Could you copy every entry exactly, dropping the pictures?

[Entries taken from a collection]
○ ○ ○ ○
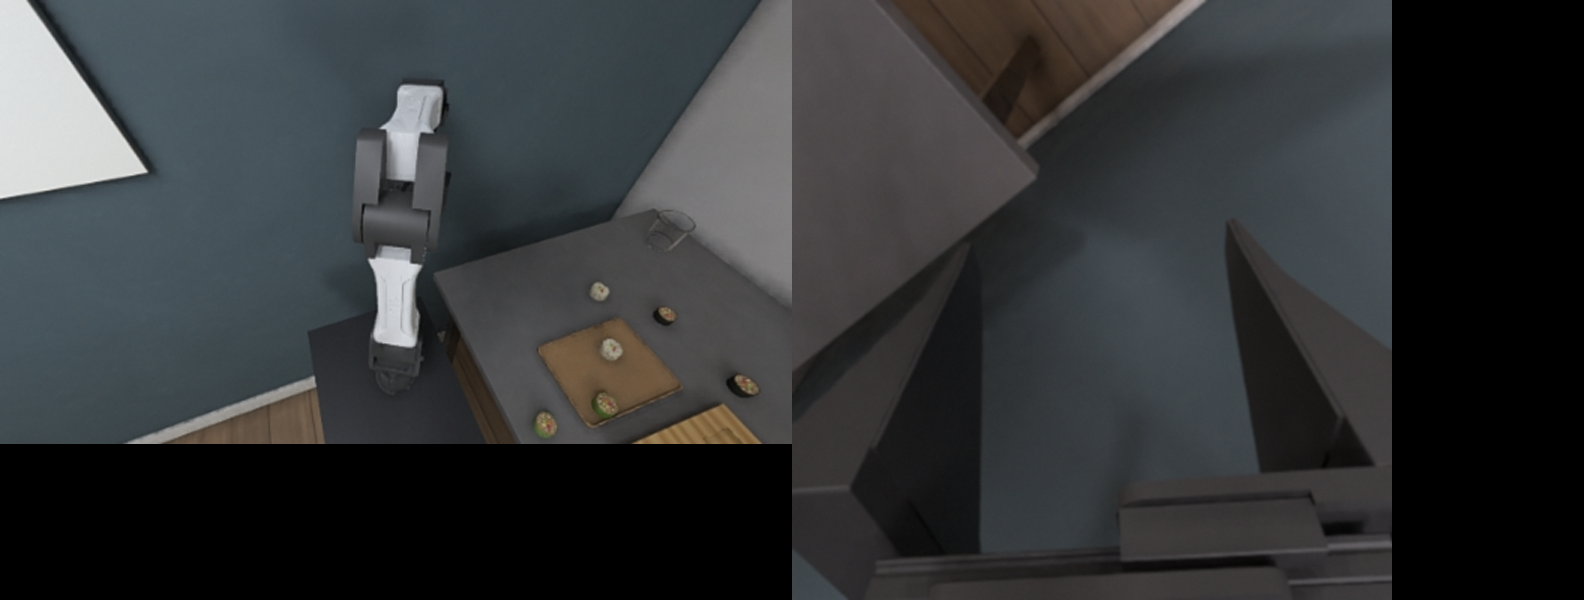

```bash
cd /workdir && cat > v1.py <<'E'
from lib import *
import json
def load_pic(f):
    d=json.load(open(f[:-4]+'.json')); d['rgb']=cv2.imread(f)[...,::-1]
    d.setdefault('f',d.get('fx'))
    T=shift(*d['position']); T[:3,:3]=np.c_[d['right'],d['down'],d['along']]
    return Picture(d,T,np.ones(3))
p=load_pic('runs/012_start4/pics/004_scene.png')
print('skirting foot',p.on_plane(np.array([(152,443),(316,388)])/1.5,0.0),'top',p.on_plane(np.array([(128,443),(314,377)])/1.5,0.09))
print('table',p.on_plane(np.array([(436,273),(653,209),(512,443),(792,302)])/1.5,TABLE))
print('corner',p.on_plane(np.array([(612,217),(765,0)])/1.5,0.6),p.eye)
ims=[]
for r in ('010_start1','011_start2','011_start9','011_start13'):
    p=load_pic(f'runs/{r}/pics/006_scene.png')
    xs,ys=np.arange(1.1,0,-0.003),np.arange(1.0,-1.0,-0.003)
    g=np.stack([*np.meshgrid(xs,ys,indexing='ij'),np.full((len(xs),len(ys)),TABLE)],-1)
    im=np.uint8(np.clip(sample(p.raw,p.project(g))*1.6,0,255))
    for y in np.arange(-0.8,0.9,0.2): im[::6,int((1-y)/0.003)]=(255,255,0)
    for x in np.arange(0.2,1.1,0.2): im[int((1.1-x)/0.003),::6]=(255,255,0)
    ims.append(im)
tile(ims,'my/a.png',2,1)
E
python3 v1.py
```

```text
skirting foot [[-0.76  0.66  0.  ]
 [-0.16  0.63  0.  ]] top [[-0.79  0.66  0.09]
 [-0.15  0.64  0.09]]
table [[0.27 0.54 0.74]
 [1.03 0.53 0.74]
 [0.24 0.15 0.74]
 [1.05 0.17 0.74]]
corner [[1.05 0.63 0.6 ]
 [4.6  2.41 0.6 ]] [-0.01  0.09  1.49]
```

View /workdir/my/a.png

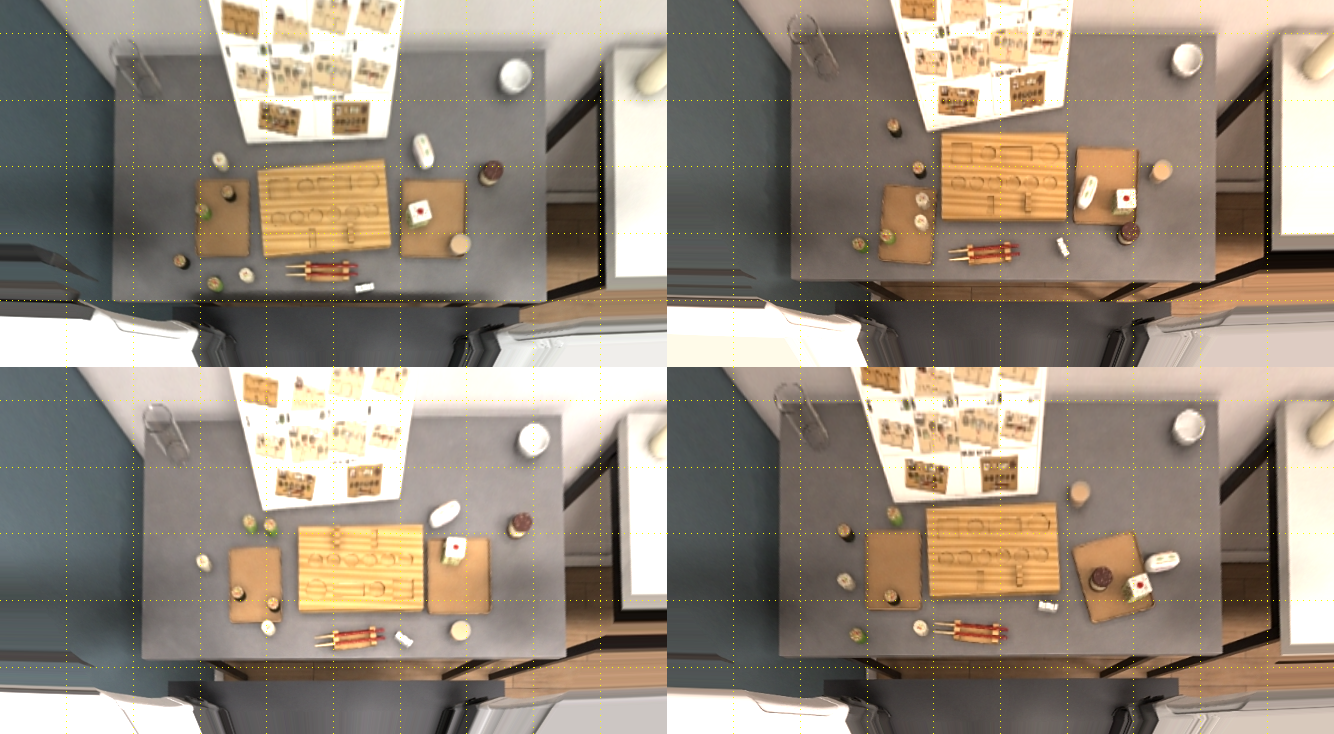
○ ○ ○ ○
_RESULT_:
```bash
cd /workdir && cat > v1.py <<'E'
from lib import *
import json
def load_pic(f):
    d=json.load(open(f[:-4]+'.json')); d['rgb']=cv2.imread(f)[...,::-1]
    d.setdefault('f',d.get('fx'))
    T=shift(*d['position']); T[:3,:3]=np.c_[d['right'],d['down'],d['along']]
    return Picture(d,T,np.ones(3))
p=load_pic('runs/012_start4/pics/004_scene.png')
print('skirting foot',p.on_plane(np.array([(152,443),(316,388)])/1.5,0.0),'top',p.on_plane(np.array([(128,443),(314,377)])/1.5,0.09))
print('table',p.on_plane(np.array([(436,273),(653,209),(512,443),(792,302)])/1.5,TABLE))
print('corner',p.on_plane(np.array([(612,217),(765,0)])/1.5,0.6),p.eye)
ims=[]
for r in ('010_start1','011_start2','011_start9','011_start13'):
    p=load_pic(f'runs/{r}/pics/006_scene.png')
    xs,ys=np.arange(1.1,0,-0.003),np.arange(1.0,-1.0,-0.003)
    g=np.stack([*np.meshgrid(xs,ys,indexing='ij'),np.full((len(xs),len(ys)),TABLE)],-1)
    im=np.uint8(np.clip(sample(p.raw,p.project(g))*1.6,0,255))
    for y in np.arange(-0.8,0.9,0.2): im[::6,int((1-y)/0.003)]=(255,255,0)
    for x in np.arange(0.2,1.1,0.2): im[int((1.1-x)/0.003),::6]=(255,255,0)
    ims.append(im)
tile(ims,'my/a.png',2,1)
E
python3 v1.py
```

```text
skirting foot [[-0.76  0.66  0.  ]
 [-0.16  0.63  0.  ]] top [[-0.79  0.66  0.09]
 [-0.15  0.64  0.09]]
table [[0.27 0.54 0.74]
 [1.03 0.53 0.74]
 [0.24 0.15 0.74]
 [1.05 0.17 0.74]]
corner [[1.05 0.63 0.6 ]
 [4.6  2.41 0.6 ]] [-0.01  0.09  1.49]
```

View /workdir/my/a.png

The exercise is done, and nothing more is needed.